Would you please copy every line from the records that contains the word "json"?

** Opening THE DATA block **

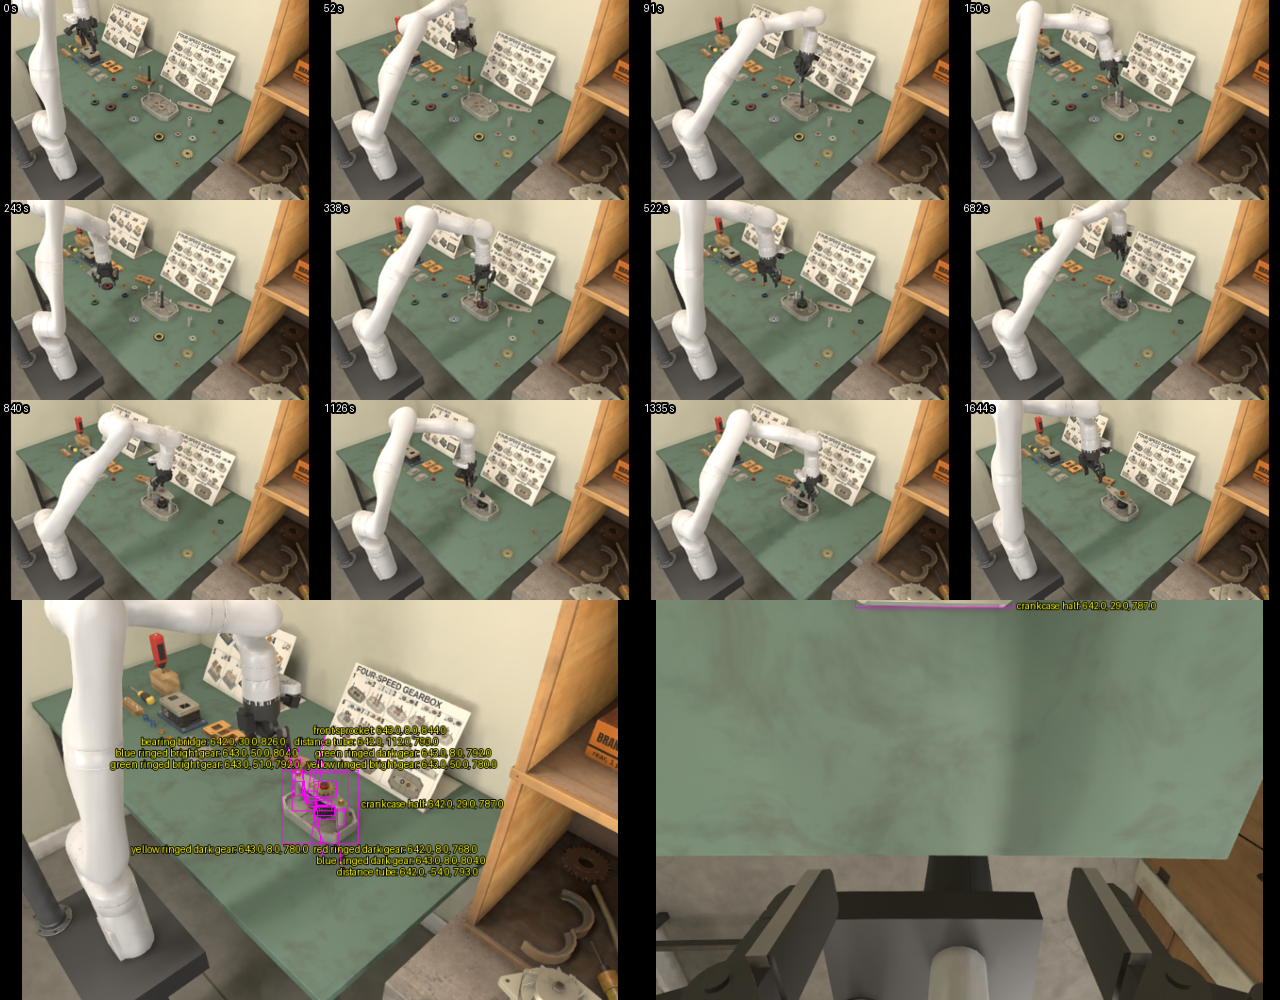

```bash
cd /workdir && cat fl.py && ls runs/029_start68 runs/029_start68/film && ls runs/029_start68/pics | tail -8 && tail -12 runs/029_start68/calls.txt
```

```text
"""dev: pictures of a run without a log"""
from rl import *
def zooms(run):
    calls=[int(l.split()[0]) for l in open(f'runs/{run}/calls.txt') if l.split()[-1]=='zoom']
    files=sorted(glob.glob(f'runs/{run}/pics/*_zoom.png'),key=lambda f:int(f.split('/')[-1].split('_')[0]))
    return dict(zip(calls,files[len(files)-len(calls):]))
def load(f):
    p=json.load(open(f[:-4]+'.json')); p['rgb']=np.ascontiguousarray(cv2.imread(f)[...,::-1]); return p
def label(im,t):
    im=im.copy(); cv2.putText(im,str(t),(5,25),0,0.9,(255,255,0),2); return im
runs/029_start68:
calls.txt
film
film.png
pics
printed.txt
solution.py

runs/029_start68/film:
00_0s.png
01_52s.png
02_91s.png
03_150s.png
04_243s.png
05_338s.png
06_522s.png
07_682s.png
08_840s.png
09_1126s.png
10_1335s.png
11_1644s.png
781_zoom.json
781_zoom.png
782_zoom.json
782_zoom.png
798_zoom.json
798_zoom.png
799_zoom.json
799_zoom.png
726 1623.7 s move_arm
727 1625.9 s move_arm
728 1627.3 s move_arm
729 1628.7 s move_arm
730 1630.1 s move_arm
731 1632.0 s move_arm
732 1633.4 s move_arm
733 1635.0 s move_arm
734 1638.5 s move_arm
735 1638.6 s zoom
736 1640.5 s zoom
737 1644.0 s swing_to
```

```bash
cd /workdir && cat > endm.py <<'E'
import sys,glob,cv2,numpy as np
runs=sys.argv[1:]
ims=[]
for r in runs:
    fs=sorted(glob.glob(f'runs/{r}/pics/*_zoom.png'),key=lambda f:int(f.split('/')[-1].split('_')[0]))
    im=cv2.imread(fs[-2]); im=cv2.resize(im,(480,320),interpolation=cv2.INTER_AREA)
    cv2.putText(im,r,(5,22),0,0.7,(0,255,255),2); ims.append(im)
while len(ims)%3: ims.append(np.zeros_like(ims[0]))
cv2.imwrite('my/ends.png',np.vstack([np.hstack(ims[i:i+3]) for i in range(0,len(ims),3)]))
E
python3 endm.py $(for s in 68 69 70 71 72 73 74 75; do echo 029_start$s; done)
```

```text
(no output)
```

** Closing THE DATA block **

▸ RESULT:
    p=json.load(open(f[:-4]+'.json')); p['rgb']=np.ascontiguousarray(cv2.imread(f)[...,::-1]); return p
781_zoom.json
782_zoom.json
798_zoom.json
799_zoom.json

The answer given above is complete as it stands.